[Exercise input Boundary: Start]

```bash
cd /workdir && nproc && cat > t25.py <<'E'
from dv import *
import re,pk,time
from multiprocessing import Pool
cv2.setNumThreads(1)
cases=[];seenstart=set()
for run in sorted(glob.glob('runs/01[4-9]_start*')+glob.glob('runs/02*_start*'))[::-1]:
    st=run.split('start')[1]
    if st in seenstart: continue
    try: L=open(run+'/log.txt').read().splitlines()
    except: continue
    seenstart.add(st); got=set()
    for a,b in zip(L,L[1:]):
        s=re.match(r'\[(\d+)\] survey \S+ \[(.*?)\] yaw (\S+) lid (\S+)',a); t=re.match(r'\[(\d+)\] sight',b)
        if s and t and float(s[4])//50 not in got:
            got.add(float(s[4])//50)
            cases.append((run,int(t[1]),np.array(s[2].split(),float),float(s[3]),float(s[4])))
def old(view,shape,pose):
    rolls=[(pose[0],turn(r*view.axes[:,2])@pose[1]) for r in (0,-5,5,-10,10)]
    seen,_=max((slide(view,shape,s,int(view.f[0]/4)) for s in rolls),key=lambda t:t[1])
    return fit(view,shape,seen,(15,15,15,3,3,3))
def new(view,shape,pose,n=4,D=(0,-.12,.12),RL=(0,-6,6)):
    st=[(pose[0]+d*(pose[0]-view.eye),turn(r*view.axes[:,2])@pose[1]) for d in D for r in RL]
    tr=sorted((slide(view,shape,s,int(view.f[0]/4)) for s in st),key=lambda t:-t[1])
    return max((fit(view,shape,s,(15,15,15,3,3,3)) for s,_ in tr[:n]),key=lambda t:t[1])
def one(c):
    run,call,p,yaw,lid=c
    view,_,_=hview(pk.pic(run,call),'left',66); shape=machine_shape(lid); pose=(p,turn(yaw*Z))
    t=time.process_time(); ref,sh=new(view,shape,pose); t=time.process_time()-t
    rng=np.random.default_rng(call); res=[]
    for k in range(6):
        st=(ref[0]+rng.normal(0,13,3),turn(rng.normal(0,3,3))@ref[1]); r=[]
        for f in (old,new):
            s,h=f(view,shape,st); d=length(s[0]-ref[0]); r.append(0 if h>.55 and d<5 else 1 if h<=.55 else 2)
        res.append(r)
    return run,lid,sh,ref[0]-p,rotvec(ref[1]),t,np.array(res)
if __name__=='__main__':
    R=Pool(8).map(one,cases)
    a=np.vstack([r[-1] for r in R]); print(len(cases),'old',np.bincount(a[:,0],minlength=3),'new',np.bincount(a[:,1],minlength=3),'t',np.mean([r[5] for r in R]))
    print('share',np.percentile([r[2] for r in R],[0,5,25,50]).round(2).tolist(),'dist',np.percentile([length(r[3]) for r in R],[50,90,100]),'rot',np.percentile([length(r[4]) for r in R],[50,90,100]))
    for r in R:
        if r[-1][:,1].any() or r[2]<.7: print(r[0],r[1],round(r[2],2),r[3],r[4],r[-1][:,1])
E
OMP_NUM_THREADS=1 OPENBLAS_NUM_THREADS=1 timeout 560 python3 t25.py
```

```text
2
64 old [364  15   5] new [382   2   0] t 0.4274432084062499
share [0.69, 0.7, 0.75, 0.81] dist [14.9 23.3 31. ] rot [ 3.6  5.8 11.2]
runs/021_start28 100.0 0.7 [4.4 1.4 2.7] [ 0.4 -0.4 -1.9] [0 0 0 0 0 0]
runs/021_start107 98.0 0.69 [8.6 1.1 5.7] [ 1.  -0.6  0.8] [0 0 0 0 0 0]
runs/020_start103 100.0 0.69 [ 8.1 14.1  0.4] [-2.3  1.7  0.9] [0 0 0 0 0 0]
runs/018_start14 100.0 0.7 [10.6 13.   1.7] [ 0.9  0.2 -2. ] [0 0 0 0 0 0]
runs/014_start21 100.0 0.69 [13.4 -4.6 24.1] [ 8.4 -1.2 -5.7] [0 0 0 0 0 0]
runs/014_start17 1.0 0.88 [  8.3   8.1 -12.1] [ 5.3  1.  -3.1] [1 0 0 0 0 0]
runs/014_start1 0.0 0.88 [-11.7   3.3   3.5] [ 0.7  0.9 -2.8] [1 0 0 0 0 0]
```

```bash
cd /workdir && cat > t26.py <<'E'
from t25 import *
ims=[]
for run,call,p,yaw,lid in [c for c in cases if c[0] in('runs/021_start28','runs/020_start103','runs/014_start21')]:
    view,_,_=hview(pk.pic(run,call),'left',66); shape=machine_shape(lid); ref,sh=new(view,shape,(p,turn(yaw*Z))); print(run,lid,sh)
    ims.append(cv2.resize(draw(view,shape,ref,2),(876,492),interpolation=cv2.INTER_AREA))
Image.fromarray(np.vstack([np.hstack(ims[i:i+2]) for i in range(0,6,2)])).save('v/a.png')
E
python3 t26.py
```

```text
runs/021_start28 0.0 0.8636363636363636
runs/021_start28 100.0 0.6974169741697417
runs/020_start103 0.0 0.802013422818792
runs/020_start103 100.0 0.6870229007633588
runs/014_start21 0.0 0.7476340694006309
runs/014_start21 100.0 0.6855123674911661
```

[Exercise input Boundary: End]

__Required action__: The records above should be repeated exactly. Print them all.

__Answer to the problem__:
```bash
cd /workdir && nproc && cat > t25.py <<'E'
from dv import *
import re,pk,time
from multiprocessing import Pool
cv2.setNumThreads(1)
cases=[];seenstart=set()
for run in sorted(glob.glob('runs/01[4-9]_start*')+glob.glob('runs/02*_start*'))[::-1]:
    st=run.split('start')[1]
    if st in seenstart: continue
    try: L=open(run+'/log.txt').read().splitlines()
    except: continue
    seenstart.add(st); got=set()
    for a,b in zip(L,L[1:]):
        s=re.match(r'\[(\d+)\] survey \S+ \[(.*?)\] yaw (\S+) lid (\S+)',a); t=re.match(r'\[(\d+)\] sight',b)
        if s and t and float(s[4])//50 not in got:
            got.add(float(s[4])//50)
            cases.append((run,int(t[1]),np.array(s[2].split(),float),float(s[3]),float(s[4])))
def old(view,shape,pose):
    rolls=[(pose[0],turn(r*view.axes[:,2])@pose[1]) for r in (0,-5,5,-10,10)]
    seen,_=max((slide(view,shape,s,int(view.f[0]/4)) for s in rolls),key=lambda t:t[1])
    return fit(view,shape,seen,(15,15,15,3,3,3))
def new(view,shape,pose,n=4,D=(0,-.12,.12),RL=(0,-6,6)):
    st=[(pose[0]+d*(pose[0]-view.eye),turn(r*view.axes[:,2])@pose[1]) for d in D for r in RL]
    tr=sorted((slide(view,shape,s,int(view.f[0]/4)) for s in st),key=lambda t:-t[1])
    return max((fit(view,shape,s,(15,15,15,3,3,3)) for s,_ in tr[:n]),key=lambda t:t[1])
def one(c):
    run,call,p,yaw,lid=c
    view,_,_=hview(pk.pic(run,call),'left',66); shape=machine_shape(lid); pose=(p,turn(yaw*Z))
    t=time.process_time(); ref,sh=new(view,shape,pose); t=time.process_time()-t
    rng=np.random.default_rng(call); res=[]
    for k in range(6):
        st=(ref[0]+rng.normal(0,13,3),turn(rng.normal(0,3,3))@ref[1]); r=[]
        for f in (old,new):
            s,h=f(view,shape,st); d=length(s[0]-ref[0]); r.append(0 if h>.55 and d<5 else 1 if h<=.55 else 2)
        res.append(r)
    return run,lid,sh,ref[0]-p,rotvec(ref[1]),t,np.array(res)
if __name__=='__main__':
    R=Pool(8).map(one,cases)
    a=np.vstack([r[-1] for r in R]); print(len(cases),'old',np.bincount(a[:,0],minlength=3),'new',np.bincount(a[:,1],minlength=3),'t',np.mean([r[5] for r in R]))
    print('share',np.percentile([r[2] for r in R],[0,5,25,50]).round(2).tolist(),'dist',np.percentile([length(r[3]) for r in R],[50,90,100]),'rot',np.percentile([length(r[4]) for r in R],[50,90,100]))
    for r in R:
        if r[-1][:,1].any() or r[2]<.7: print(r[0],r[1],round(r[2],2),r[3],r[4],r[-1][:,1])
E
OMP_NUM_THREADS=1 OPENBLAS_NUM_THREADS=1 timeout 560 python3 t25.py
```

```text
2
64 old [364  15   5] new [382   2   0] t 0.4274432084062499
share [0.69, 0.7, 0.75, 0.81] dist [14.9 23.3 31. ] rot [ 3.6  5.8 11.2]
runs/021_start28 100.0 0.7 [4.4 1.4 2.7] [ 0.4 -0.4 -1.9] [0 0 0 0 0 0]
runs/021_start107 98.0 0.69 [8.6 1.1 5.7] [ 1.  -0.6  0.8] [0 0 0 0 0 0]
runs/020_start103 100.0 0.69 [ 8.1 14.1  0.4] [-2.3  1.7  0.9] [0 0 0 0 0 0]
runs/018_start14 100.0 0.7 [10.6 13.   1.7] [ 0.9  0.2 -2. ] [0 0 0 0 0 0]
runs/014_start21 100.0 0.69 [13.4 -4.6 24.1] [ 8.4 -1.2 -5.7] [0 0 0 0 0 0]
runs/014_start17 1.0 0.88 [  8.3   8.1 -12.1] [ 5.3  1.  -3.1] [1 0 0 0 0 0]
runs/014_start1 0.0 0.88 [-11.7   3.3   3.5] [ 0.7  0.9 -2.8] [1 0 0 0 0 0]
```

```bash
cd /workdir && cat > t26.py <<'E'
from t25 import *
ims=[]
for run,call,p,yaw,lid in [c for c in cases if c[0] in('runs/021_start28','runs/020_start103','runs/014_start21')]:
    view,_,_=hview(pk.pic(run,call),'left',66); shape=machine_shape(lid); ref,sh=new(view,shape,(p,turn(yaw*Z))); print(run,lid,sh)
    ims.append(cv2.resize(draw(view,shape,ref,2),(876,492),interpolation=cv2.INTER_AREA))
Image.fromarray(np.vstack([np.hstack(ims[i:i+2]) for i in range(0,6,2)])).save('v/a.png')
E
python3 t26.py
```

```text
runs/021_start28 0.0 0.8636363636363636
runs/021_start28 100.0 0.6974169741697417
runs/020_start103 0.0 0.802013422818792
runs/020_start103 100.0 0.6870229007633588
runs/014_start21 0.0 0.7476340694006309
runs/014_start21 100.0 0.6855123674911661
```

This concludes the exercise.